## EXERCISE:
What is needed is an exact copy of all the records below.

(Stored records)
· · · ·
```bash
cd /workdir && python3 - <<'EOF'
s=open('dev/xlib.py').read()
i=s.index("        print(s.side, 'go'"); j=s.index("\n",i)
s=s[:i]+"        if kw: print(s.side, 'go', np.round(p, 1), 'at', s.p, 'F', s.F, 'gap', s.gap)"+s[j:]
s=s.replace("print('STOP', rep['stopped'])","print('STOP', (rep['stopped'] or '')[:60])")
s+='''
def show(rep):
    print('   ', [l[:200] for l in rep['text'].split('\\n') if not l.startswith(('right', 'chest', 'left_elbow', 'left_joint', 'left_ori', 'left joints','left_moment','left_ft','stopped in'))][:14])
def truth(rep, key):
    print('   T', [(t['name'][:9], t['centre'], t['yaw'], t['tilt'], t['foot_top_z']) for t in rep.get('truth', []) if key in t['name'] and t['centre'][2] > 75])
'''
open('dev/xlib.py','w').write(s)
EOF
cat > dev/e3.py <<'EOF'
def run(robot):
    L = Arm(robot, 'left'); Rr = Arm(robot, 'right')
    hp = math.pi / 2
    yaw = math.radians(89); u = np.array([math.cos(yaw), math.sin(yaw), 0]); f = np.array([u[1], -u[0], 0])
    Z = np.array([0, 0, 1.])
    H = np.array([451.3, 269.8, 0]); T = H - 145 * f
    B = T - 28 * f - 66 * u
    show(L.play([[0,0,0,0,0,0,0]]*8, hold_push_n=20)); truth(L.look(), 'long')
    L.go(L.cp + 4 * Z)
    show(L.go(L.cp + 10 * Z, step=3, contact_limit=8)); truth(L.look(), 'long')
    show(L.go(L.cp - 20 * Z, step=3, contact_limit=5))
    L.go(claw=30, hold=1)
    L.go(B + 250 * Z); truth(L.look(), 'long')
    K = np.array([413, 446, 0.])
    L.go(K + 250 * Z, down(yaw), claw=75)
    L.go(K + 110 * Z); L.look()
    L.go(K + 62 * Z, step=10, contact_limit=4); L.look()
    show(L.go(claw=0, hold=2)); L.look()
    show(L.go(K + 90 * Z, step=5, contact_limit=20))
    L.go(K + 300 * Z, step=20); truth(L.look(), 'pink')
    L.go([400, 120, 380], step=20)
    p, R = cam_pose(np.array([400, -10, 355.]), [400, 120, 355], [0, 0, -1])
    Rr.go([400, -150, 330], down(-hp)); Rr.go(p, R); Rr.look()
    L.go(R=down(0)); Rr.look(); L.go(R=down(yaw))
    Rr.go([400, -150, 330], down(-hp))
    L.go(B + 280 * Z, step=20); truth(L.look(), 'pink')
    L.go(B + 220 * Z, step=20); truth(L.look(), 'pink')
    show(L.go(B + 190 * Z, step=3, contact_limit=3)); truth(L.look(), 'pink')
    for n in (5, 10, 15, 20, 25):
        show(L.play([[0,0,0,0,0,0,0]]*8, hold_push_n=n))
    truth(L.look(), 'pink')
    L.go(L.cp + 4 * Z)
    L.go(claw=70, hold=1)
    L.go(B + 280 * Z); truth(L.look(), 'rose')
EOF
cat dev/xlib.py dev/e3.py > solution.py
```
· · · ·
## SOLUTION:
```bash
cd /workdir && python3 - <<'EOF'
s=open('dev/xlib.py').read()
i=s.index("        print(s.side, 'go'"); j=s.index("\n",i)
s=s[:i]+"        if kw: print(s.side, 'go', np.round(p, 1), 'at', s.p, 'F', s.F, 'gap', s.gap)"+s[j:]
s=s.replace("print('STOP', rep['stopped'])","print('STOP', (rep['stopped'] or '')[:60])")
s+='''
def show(rep):
    print('   ', [l[:200] for l in rep['text'].split('\\n') if not l.startswith(('right', 'chest', 'left_elbow', 'left_joint', 'left_ori', 'left joints','left_moment','left_ft','stopped in'))][:14])
def truth(rep, key):
    print('   T', [(t['name'][:9], t['centre'], t['yaw'], t['tilt'], t['foot_top_z']) for t in rep.get('truth', []) if key in t['name'] and t['centre'][2] > 75])
'''
open('dev/xlib.py','w').write(s)
EOF
cat > dev/e3.py <<'EOF'
def run(robot):
    L = Arm(robot, 'left'); Rr = Arm(robot, 'right')
    hp = math.pi / 2
    yaw = math.radians(89); u = np.array([math.cos(yaw), math.sin(yaw), 0]); f = np.array([u[1], -u[0], 0])
    Z = np.array([0, 0, 1.])
    H = np.array([451.3, 269.8, 0]); T = H - 145 * f
    B = T - 28 * f - 66 * u
    show(L.play([[0,0,0,0,0,0,0]]*8, hold_push_n=20)); truth(L.look(), 'long')
    L.go(L.cp + 4 * Z)
    show(L.go(L.cp + 10 * Z, step=3, contact_limit=8)); truth(L.look(), 'long')
    show(L.go(L.cp - 20 * Z, step=3, contact_limit=5))
    L.go(claw=30, hold=1)
    L.go(B + 250 * Z); truth(L.look(), 'long')
    K = np.array([413, 446, 0.])
    L.go(K + 250 * Z, down(yaw), claw=75)
    L.go(K + 110 * Z); L.look()
    L.go(K + 62 * Z, step=10, contact_limit=4); L.look()
    show(L.go(claw=0, hold=2)); L.look()
    show(L.go(K + 90 * Z, step=5, contact_limit=20))
    L.go(K + 300 * Z, step=20); truth(L.look(), 'pink')
    L.go([400, 120, 380], step=20)
    p, R = cam_pose(np.array([400, -10, 355.]), [400, 120, 355], [0, 0, -1])
    Rr.go([400, -150, 330], down(-hp)); Rr.go(p, R); Rr.look()
    L.go(R=down(0)); Rr.look(); L.go(R=down(yaw))
    Rr.go([400, -150, 330], down(-hp))
    L.go(B + 280 * Z, step=20); truth(L.look(), 'pink')
    L.go(B + 220 * Z, step=20); truth(L.look(), 'pink')
    show(L.go(B + 190 * Z, step=3, contact_limit=3)); truth(L.look(), 'pink')
    for n in (5, 10, 15, 20, 25):
        show(L.play([[0,0,0,0,0,0,0]]*8, hold_push_n=n))
    truth(L.look(), 'pink')
    L.go(L.cp + 4 * Z)
    L.go(claw=70, hold=1)
    L.go(B + 280 * Z); truth(L.look(), 'rose')
EOF
cat dev/xlib.py dev/e3.py > solution.py
```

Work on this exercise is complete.